I always assumed that the three of them – Max, Lilo and Netta – all lived in the Hampstead flat, and on the few occasions when Netta took me to St John’s Wood, I would ask why we were coming to this place and who lived there. It was very different from my grandparents’ home, which was in an ornate Edwardian apartment house buried among old trees, whereas Netta’s block had been built ultra-smart on a Berlin model in the thirties and had porters and central heating. Her flat was light and sparse, with her tubular furniture and her white bear rug and the large expressionist painting she had brought of a café scene featuring herself among friends – chic women and nervously intellectual men, whom I thought of as the inhabitants of this place. For Netta herself really belonged in the other household where she appeared to be in complete charge of all domestic arrangements. Had Lilo ceded this place to her over the years, or had Netta usurped it? Probably it had fallen to her lot by virtue of temperament – especially during the early years of their exile when they were aliens, refugees, with thick accents and no social circle. Only Netta knew how to cope; and when war broke out, it was she who sewed the blackout curtains for their flat as well as her own and stuck tape over the windows so that they would not splinter during an air attack. She always managed to get something extra on their ration cards, and in the winter she unfroze the pipes with hot-water bottles and managed to get a fire going with damp lumps of rationed coal. She found domestic help for them – another refugee, Mrs Lipchik from Aachen, who was still with them by the time I began to visit the household. Even so, Netta’s greatest contribution was not practical but what she did for their morale, or for Max’s morale: he was the pivot of everything that had meaning for them.
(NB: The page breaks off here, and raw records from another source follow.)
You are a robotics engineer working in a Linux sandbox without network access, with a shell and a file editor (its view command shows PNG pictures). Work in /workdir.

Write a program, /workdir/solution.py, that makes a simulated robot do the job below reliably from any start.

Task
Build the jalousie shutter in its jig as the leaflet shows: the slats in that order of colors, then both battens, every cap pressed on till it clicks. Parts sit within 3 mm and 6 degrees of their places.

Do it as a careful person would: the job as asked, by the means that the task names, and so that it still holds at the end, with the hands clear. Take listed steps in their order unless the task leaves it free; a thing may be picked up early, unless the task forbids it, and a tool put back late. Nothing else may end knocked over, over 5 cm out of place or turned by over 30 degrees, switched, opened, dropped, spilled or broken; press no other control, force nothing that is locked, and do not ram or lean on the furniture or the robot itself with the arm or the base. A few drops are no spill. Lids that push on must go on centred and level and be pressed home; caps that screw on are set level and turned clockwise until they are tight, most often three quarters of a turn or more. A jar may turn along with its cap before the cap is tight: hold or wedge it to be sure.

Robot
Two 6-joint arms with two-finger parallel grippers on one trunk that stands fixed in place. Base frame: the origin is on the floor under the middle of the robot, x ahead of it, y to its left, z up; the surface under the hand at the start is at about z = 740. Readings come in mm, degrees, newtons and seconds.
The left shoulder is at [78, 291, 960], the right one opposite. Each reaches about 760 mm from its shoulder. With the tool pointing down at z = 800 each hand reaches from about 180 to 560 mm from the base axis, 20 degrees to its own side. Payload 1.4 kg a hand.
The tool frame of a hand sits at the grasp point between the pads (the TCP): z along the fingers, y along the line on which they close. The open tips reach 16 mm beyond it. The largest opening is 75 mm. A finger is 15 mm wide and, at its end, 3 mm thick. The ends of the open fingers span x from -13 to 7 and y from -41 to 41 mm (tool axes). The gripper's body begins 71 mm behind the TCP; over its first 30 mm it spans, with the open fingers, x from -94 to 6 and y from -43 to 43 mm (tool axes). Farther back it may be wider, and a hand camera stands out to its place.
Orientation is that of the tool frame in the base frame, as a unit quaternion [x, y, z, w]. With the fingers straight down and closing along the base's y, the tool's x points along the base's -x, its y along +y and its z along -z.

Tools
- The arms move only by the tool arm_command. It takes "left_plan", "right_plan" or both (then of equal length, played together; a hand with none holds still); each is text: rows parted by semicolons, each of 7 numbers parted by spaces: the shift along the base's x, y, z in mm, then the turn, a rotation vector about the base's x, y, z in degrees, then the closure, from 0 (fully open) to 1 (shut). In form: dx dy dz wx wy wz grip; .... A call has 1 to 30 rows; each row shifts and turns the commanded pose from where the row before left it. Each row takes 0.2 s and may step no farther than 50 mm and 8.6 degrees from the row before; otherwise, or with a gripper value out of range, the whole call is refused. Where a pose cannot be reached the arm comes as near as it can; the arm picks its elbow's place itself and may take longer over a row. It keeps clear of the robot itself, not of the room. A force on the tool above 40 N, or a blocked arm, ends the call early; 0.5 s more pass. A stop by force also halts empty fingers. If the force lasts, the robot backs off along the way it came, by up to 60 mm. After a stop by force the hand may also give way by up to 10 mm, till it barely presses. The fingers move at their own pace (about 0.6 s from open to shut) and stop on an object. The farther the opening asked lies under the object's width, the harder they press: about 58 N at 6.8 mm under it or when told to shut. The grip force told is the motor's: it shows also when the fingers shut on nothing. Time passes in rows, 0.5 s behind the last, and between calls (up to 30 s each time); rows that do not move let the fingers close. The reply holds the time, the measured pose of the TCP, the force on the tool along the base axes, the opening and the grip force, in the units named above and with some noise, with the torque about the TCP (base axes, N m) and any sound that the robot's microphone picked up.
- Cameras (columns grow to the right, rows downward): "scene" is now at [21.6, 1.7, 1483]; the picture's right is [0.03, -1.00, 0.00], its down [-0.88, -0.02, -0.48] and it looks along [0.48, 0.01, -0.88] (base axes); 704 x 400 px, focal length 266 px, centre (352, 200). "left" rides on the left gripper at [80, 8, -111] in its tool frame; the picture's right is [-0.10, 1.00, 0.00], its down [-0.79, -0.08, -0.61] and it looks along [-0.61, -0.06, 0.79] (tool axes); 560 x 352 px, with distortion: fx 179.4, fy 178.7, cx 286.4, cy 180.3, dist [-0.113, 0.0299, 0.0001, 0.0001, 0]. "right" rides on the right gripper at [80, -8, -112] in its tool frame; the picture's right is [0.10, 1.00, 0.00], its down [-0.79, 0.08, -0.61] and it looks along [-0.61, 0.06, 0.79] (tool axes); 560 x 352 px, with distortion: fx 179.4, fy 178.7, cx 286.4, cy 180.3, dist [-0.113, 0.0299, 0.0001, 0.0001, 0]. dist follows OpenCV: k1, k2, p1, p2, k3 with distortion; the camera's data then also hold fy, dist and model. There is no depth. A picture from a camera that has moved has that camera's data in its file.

These must have been difficult years for Max – exiled not only from his country but also from his language, his readers, his reputation. Netta created the conditions that allowed him to write new books. She had furnished his study at the end of the passage; it was his own furniture that they had brought with them, his desk and glass-fronted bookcases and the little round smoking table with leather armchair. Even I, when I was no more than three years old, knew that I could only tiptoe down the passage, preferably with my finger laid on my lips (Netta showed me how). No one was allowed to enter the study except herself twice a day, once with his morning coffee and digestive biscuits, and again in the afternoon with coffee and doughnut. When the telephone rang, it had to be answered swiftly and in hushed tones; if he himself stuck his head out to ask who was calling, she quickly assured him that it was nothing that need bother him. Lunch, starting with a good soup, was served exactly at one – only then was Mrs Lipchik permitted to ply her noisy vacuum cleaner – and if, hungry or frustrated, he appeared before that time, Netta sent him back again. All this would come to fruition in the evenings when they would gather in the sitting-room. This too was full of their German furniture, of light-coloured wood and, though modern, more solid and conventional than Netta’s, with woodcuts (I particularly remember a medieval danse macabre) and Daumier cartoons on the walls. While Max read his day’s work to them, Netta was totally rapt, though engaged in sewing, or darning his socks; sometimes she would make him repeat a phrase and then repeat it herself and become more rapt. Lilo didn’t sew; she said her eyes weren’t good enough. Sometimes, sated with Netta’s comments, he might look for some response from Lilo, but she either gave none or said something irrelevant like, ‘Maxi, I think your hair’s going.’ At once his hand flew to his brow – it was true, it was getting more and more noble, nobly arched – and Netta said quickly, ‘What nonsense, nothing of the sort.’ ‘All right, don’t believe me,’ said Lilo, shrugging, knowing better.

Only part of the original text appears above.